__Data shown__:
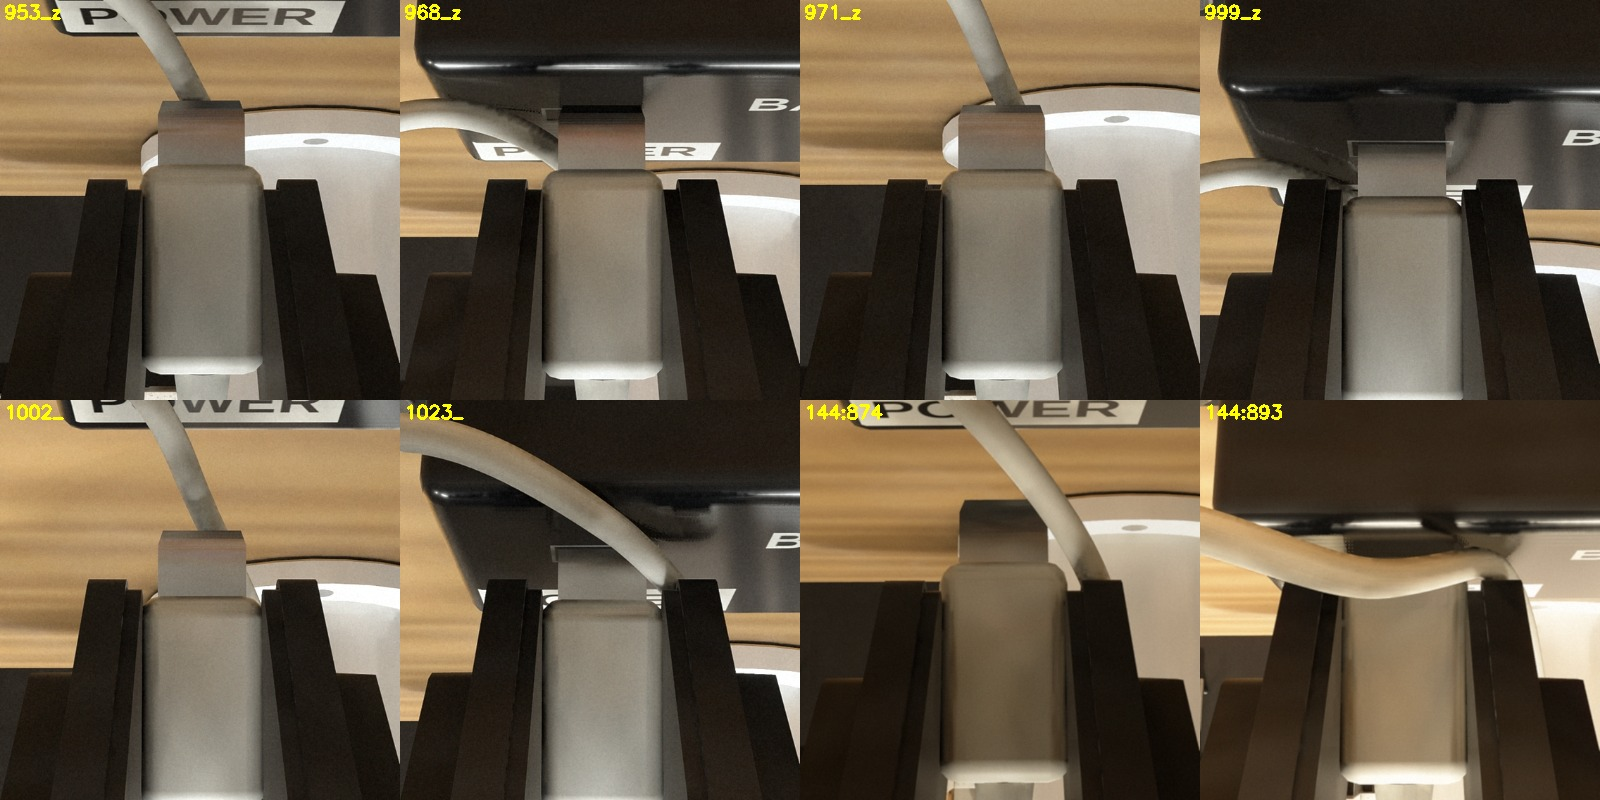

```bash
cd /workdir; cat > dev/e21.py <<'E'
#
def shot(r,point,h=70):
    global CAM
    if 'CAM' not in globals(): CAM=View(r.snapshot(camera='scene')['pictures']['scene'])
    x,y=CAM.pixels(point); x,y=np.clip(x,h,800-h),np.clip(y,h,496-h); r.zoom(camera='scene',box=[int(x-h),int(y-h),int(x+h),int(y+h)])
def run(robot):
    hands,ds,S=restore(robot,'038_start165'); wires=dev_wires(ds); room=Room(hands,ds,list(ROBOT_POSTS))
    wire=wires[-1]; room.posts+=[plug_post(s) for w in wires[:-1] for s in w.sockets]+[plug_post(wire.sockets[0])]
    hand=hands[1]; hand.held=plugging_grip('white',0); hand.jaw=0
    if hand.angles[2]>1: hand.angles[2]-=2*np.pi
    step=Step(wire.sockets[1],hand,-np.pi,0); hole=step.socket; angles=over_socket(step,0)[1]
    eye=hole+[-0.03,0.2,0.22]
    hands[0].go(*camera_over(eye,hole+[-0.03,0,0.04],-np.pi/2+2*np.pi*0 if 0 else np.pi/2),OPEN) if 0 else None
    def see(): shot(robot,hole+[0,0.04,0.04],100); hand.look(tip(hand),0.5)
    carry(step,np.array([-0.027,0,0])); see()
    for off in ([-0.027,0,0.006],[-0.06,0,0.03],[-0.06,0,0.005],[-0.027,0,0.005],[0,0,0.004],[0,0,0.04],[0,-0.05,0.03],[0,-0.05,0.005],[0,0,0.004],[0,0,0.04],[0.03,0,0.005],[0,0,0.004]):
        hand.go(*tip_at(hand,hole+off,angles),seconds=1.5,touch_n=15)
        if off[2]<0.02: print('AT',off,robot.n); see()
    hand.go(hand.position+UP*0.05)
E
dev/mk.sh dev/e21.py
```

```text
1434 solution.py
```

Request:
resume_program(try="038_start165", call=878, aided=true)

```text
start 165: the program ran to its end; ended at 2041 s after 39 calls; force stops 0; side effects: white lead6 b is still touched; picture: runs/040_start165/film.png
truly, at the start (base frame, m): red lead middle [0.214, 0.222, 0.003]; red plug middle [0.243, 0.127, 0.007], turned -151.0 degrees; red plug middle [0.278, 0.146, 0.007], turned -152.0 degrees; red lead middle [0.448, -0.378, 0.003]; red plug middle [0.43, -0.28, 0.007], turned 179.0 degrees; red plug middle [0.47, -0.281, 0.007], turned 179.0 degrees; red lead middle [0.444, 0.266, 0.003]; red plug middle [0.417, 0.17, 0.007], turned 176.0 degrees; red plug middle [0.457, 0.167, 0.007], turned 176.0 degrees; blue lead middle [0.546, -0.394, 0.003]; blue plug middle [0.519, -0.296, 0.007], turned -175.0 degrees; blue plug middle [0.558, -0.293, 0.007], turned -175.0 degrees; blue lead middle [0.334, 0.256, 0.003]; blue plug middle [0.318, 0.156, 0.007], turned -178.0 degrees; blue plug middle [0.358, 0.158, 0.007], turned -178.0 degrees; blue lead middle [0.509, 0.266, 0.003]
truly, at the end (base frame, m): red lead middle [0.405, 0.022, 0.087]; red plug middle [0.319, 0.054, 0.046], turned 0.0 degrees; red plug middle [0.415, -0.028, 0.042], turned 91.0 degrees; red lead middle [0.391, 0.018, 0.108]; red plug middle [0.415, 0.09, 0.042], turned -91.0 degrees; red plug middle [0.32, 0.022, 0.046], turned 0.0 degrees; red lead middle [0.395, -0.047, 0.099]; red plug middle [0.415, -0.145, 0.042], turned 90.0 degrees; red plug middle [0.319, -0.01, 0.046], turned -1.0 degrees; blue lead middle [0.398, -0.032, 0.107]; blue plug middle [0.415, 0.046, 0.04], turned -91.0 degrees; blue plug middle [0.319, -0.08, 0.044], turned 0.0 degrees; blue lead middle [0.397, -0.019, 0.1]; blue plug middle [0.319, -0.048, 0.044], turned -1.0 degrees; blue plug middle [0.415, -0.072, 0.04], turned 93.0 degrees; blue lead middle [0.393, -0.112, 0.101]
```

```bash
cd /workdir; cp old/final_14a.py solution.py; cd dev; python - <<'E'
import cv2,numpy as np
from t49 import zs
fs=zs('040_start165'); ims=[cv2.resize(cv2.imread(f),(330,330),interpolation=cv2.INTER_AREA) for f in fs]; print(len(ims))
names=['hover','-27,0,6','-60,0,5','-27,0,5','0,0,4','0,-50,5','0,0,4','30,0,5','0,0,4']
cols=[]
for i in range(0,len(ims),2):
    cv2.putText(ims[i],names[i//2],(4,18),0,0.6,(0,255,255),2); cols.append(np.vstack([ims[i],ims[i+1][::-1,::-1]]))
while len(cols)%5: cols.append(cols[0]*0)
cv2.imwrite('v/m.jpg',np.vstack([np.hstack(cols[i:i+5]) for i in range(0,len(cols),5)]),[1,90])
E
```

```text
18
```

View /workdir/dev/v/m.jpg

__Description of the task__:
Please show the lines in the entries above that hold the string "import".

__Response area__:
import cv2,numpy as np
from t49 import zs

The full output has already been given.